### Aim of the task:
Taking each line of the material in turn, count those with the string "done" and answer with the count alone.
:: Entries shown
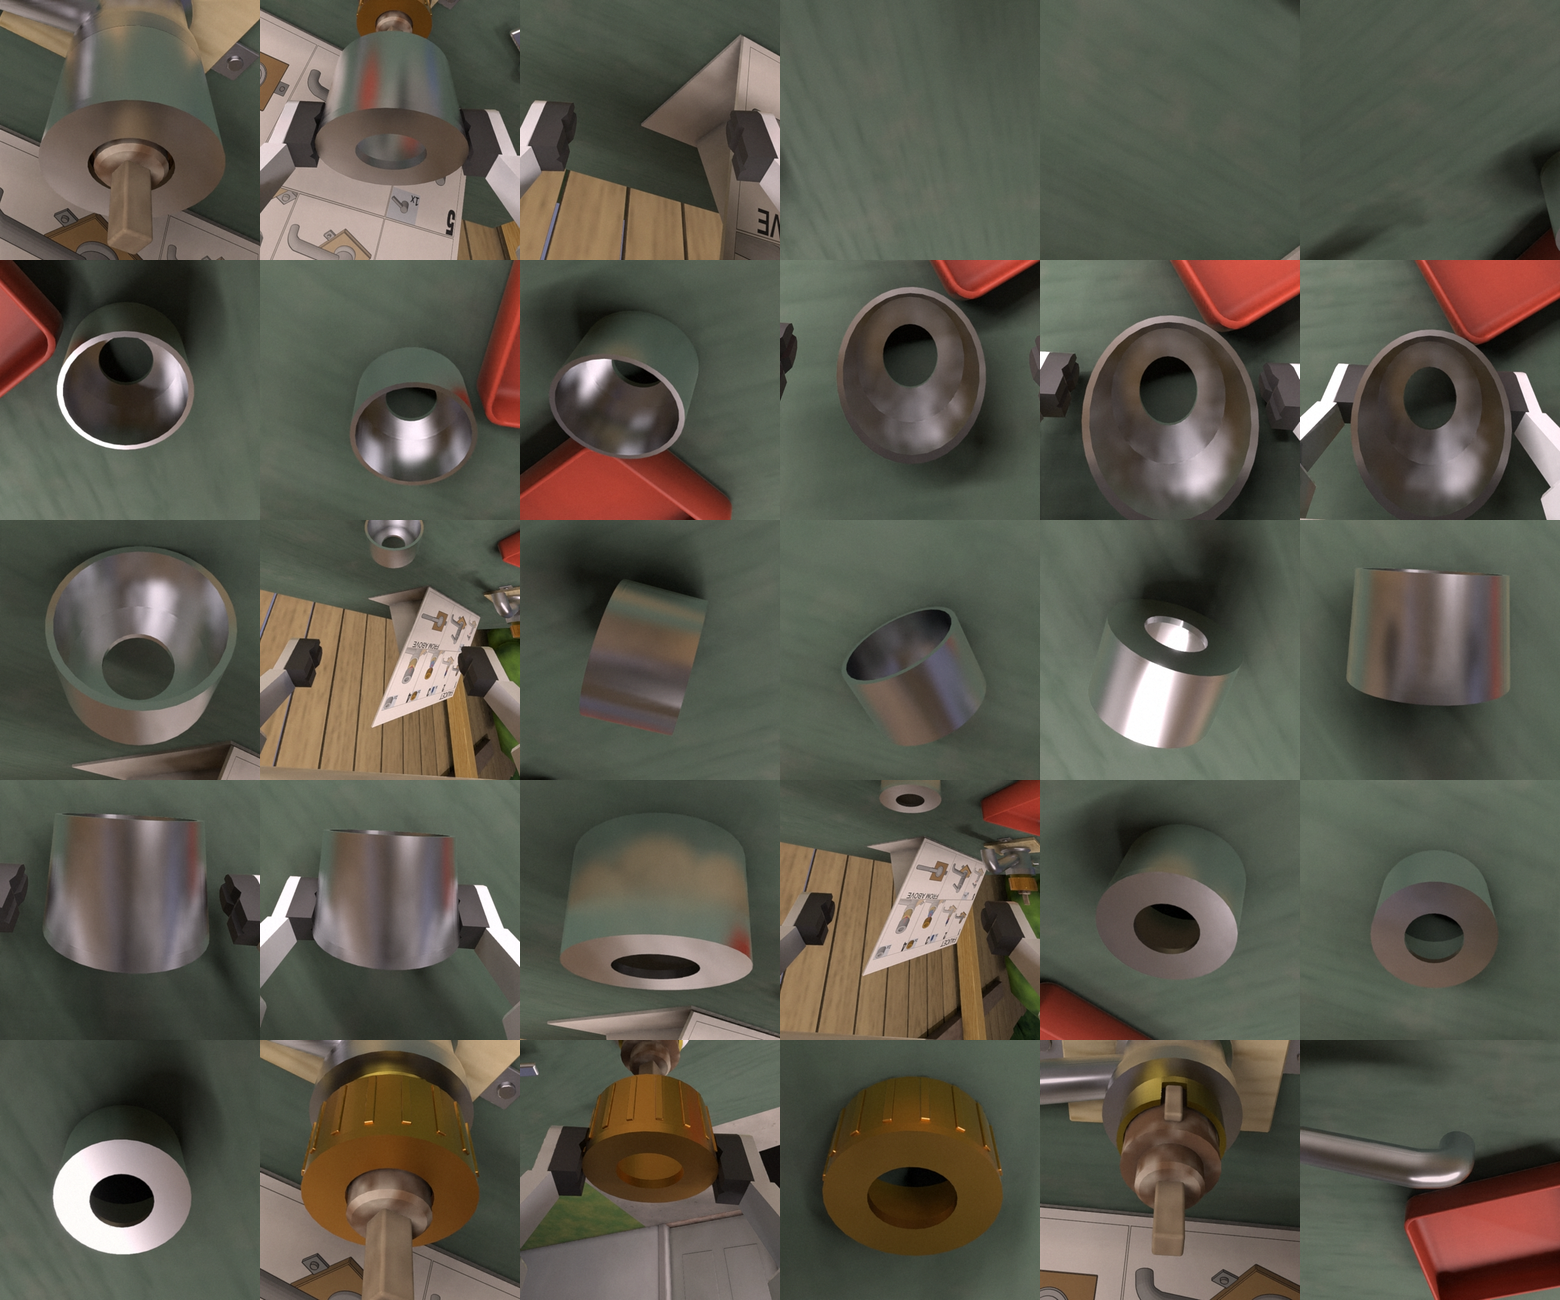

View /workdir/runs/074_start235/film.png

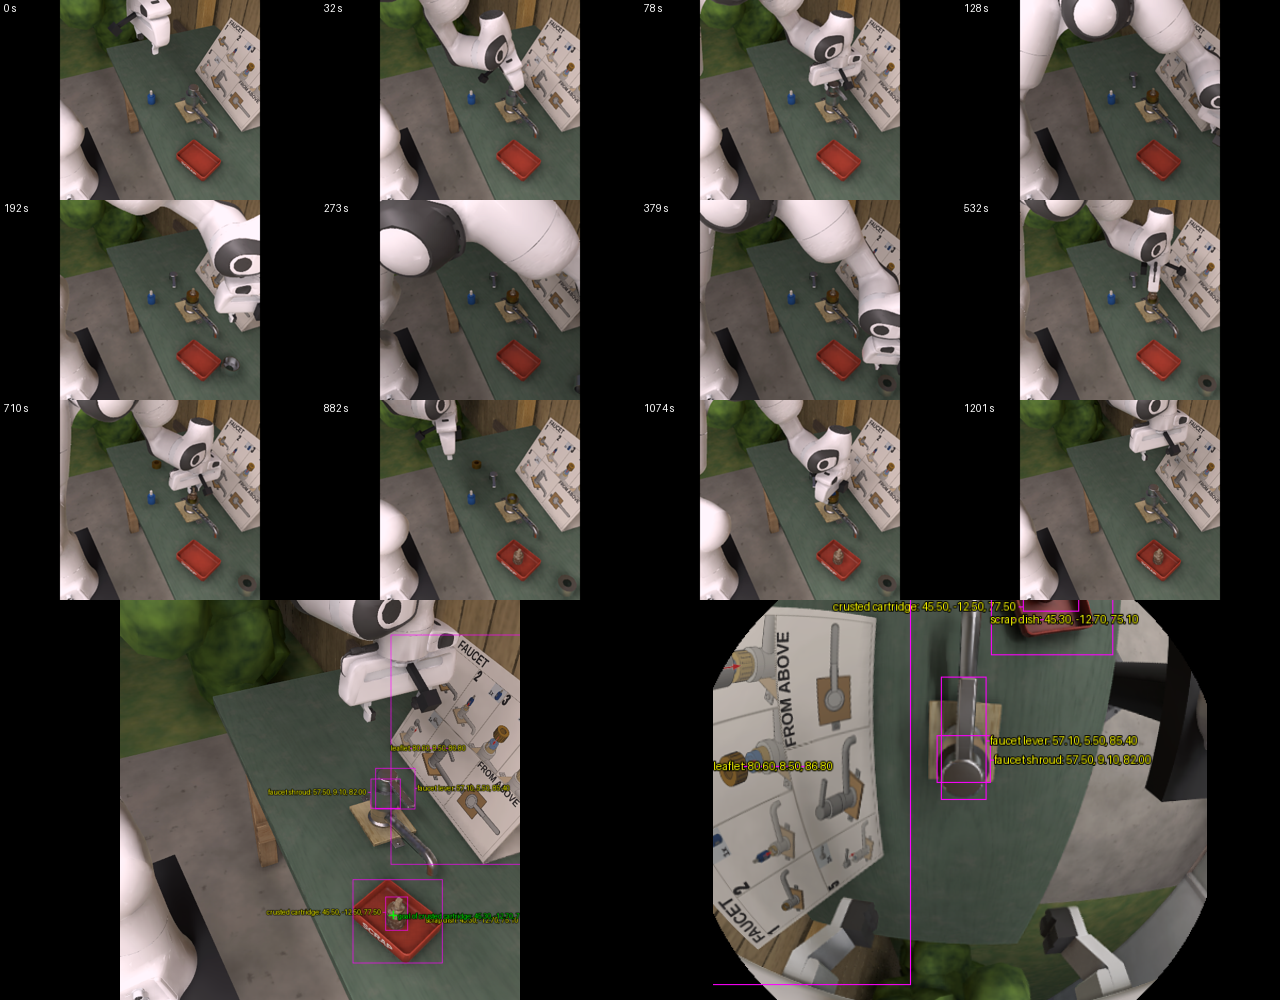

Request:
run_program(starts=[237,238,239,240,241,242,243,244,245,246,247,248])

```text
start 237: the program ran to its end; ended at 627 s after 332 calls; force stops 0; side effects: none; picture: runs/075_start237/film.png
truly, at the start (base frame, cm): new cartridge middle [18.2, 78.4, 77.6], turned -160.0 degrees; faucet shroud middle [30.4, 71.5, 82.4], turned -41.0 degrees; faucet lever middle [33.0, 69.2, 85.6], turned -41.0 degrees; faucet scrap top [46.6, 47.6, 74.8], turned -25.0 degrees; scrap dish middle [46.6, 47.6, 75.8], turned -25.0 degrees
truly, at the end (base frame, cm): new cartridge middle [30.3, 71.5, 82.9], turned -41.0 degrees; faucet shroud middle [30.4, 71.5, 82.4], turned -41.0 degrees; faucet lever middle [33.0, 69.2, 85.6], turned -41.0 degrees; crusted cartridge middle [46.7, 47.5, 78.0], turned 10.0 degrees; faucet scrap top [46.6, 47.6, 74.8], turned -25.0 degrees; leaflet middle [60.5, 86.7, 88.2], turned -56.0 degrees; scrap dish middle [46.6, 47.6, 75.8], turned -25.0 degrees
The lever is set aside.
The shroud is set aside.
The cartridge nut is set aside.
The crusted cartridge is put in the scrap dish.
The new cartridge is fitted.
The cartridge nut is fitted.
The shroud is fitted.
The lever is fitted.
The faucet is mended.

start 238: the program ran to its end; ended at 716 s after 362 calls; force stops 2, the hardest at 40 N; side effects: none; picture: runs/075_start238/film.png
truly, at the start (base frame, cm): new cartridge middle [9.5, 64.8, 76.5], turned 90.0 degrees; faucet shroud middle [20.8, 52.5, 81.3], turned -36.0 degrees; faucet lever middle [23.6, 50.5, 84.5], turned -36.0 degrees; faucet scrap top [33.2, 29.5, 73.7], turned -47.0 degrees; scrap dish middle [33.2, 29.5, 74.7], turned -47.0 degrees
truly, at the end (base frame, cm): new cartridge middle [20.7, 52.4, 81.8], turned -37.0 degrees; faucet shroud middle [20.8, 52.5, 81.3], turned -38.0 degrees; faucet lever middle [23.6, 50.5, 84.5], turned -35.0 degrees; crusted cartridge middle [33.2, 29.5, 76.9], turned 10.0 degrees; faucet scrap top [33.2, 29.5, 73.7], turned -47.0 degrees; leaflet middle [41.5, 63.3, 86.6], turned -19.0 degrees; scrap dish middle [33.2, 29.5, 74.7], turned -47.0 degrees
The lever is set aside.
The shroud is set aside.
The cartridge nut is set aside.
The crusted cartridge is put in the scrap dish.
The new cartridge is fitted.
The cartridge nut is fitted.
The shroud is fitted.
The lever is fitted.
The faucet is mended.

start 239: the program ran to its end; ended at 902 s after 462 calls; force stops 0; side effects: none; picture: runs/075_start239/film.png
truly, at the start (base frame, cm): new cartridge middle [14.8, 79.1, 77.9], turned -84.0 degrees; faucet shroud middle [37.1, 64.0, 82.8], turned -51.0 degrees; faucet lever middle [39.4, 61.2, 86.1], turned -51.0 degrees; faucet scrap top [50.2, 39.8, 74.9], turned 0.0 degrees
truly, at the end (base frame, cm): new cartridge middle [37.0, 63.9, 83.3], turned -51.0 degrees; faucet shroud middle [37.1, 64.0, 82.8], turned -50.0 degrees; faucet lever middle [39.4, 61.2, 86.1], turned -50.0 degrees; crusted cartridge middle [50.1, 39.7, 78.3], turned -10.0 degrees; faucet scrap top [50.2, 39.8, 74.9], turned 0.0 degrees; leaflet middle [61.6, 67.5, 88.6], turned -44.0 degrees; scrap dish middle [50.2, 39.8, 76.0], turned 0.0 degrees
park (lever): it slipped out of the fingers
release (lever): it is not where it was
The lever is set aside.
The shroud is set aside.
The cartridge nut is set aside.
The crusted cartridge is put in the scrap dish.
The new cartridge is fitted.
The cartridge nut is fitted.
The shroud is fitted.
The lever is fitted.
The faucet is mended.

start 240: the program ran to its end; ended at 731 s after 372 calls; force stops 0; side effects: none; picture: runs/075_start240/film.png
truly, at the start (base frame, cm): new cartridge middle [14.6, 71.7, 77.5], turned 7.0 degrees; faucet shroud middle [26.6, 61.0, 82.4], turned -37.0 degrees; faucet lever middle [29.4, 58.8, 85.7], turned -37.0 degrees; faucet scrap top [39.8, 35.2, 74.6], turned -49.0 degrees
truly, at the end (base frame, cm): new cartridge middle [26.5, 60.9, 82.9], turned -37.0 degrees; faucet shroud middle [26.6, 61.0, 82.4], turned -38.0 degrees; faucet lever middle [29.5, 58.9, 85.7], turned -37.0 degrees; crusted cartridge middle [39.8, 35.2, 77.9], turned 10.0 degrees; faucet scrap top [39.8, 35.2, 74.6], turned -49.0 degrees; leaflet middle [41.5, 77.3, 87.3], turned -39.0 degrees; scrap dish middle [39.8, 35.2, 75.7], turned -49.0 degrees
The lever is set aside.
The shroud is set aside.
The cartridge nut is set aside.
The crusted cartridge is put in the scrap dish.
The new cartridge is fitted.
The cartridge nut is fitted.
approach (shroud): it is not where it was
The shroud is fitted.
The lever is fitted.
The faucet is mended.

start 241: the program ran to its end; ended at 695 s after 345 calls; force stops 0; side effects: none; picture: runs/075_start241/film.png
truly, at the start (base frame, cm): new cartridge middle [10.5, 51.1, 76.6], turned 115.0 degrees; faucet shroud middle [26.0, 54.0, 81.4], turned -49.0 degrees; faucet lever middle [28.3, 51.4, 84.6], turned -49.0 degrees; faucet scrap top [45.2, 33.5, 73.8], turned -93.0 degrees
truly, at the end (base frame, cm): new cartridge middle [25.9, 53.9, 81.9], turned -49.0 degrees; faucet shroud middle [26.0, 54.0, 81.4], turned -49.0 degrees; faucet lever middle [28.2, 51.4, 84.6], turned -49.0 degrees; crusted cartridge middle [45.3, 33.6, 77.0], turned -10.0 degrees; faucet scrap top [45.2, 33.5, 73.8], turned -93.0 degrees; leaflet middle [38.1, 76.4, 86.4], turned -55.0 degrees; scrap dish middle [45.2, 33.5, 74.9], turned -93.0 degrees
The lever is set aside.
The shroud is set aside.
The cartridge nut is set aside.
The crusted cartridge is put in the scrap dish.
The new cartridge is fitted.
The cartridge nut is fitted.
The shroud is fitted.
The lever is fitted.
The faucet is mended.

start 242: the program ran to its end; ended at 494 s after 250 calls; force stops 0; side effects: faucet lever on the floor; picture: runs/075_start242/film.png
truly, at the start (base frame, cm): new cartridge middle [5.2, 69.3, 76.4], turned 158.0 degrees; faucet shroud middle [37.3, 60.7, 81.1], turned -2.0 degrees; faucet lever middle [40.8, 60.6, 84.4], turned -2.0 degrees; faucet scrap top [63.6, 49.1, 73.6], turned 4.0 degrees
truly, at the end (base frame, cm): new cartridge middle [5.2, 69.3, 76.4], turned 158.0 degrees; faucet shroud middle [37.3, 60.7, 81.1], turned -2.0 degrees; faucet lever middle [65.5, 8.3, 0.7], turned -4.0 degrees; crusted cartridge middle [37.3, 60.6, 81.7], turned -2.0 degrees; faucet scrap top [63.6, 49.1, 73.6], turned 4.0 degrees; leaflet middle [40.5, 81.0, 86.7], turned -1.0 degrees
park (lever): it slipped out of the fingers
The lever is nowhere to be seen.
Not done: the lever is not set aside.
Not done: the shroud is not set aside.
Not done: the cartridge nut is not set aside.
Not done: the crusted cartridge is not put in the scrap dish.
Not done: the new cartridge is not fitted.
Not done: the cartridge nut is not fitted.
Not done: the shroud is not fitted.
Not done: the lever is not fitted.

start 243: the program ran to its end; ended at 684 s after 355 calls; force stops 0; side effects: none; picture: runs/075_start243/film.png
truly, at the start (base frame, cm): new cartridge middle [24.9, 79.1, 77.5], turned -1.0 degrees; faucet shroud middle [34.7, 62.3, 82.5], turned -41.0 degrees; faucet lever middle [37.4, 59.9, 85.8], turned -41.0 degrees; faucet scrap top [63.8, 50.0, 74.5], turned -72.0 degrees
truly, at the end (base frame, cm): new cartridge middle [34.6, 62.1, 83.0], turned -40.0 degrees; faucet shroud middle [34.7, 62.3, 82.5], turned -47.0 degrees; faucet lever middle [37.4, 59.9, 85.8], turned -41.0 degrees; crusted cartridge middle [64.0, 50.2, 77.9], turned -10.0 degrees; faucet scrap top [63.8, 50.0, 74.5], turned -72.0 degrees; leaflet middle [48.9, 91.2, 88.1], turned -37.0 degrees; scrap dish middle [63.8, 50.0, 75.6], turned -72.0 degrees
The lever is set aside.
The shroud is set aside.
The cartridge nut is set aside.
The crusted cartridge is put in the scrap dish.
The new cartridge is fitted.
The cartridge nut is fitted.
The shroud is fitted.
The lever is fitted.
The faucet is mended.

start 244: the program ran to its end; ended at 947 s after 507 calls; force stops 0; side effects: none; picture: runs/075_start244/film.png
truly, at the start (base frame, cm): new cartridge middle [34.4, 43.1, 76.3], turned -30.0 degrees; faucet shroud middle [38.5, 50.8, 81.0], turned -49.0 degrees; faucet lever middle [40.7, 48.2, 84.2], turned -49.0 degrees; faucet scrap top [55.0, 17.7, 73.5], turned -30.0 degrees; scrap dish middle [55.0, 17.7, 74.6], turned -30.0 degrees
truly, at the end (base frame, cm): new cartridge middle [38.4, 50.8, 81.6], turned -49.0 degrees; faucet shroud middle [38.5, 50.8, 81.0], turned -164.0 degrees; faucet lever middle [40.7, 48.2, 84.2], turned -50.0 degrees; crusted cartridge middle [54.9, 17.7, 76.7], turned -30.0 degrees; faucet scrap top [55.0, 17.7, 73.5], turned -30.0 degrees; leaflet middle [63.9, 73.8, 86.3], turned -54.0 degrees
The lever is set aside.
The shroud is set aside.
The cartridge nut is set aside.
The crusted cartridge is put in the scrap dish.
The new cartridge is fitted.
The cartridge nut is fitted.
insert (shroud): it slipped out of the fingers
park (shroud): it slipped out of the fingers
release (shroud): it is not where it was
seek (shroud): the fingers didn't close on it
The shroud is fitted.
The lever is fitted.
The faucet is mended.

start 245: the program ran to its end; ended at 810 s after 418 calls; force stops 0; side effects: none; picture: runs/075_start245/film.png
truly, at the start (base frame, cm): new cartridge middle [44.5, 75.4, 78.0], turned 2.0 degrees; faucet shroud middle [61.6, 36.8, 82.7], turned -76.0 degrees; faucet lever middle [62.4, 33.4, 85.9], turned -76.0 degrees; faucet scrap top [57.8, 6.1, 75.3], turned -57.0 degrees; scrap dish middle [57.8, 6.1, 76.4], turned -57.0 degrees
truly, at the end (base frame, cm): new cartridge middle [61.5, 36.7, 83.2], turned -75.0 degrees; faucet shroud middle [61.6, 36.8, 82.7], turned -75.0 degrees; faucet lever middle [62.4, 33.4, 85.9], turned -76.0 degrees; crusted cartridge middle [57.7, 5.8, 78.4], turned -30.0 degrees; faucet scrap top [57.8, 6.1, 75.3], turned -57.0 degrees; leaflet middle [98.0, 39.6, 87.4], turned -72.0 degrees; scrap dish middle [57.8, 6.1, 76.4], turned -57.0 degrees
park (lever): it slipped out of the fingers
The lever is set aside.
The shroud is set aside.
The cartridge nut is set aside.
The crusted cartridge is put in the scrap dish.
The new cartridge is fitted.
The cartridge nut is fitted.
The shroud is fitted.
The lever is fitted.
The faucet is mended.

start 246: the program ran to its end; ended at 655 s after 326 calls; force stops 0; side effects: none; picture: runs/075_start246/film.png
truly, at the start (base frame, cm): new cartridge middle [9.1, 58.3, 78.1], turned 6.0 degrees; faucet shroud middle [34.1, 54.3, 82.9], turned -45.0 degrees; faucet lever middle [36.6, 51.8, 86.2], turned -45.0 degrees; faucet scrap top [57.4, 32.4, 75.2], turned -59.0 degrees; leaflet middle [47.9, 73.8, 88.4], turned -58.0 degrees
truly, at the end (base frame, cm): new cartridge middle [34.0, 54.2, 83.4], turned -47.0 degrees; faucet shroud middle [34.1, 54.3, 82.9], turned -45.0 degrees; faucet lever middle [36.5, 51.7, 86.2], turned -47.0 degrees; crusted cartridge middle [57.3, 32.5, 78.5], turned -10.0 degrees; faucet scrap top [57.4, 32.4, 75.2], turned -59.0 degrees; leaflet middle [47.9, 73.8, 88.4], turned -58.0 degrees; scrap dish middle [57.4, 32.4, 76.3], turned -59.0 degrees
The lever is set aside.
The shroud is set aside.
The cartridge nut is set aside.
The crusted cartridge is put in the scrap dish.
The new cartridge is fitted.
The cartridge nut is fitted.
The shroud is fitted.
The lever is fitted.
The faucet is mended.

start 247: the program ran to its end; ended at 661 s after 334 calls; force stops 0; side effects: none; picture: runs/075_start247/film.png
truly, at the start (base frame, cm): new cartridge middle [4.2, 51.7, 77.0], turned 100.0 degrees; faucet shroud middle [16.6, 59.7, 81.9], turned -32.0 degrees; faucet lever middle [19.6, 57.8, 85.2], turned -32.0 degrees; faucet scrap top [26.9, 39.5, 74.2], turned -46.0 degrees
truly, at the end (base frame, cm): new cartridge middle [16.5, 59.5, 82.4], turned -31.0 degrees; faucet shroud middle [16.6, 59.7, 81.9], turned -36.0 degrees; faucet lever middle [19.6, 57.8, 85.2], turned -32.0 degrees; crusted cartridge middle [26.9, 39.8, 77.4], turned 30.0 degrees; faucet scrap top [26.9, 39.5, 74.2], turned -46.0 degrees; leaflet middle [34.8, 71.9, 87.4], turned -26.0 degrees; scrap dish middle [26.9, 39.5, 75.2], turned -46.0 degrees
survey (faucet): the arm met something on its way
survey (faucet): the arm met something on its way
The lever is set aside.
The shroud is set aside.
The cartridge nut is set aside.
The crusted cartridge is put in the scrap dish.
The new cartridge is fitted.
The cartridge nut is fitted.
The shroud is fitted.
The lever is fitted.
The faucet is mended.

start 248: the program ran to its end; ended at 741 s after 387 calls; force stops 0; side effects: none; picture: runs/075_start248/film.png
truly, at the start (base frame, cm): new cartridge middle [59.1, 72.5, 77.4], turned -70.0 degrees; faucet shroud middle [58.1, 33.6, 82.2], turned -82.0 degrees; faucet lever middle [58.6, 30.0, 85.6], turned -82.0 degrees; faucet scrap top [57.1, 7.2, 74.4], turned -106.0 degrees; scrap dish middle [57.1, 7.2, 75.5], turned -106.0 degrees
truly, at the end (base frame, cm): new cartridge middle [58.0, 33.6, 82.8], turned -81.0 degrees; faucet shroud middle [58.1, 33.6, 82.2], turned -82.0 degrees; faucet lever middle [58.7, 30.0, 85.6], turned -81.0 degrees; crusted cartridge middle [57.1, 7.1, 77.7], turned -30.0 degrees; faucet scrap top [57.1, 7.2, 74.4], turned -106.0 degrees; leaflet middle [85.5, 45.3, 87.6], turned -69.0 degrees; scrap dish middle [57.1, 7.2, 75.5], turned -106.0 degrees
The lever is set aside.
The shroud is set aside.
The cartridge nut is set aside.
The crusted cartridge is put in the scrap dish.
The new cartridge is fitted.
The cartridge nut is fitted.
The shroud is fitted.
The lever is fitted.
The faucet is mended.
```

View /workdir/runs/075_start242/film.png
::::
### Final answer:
8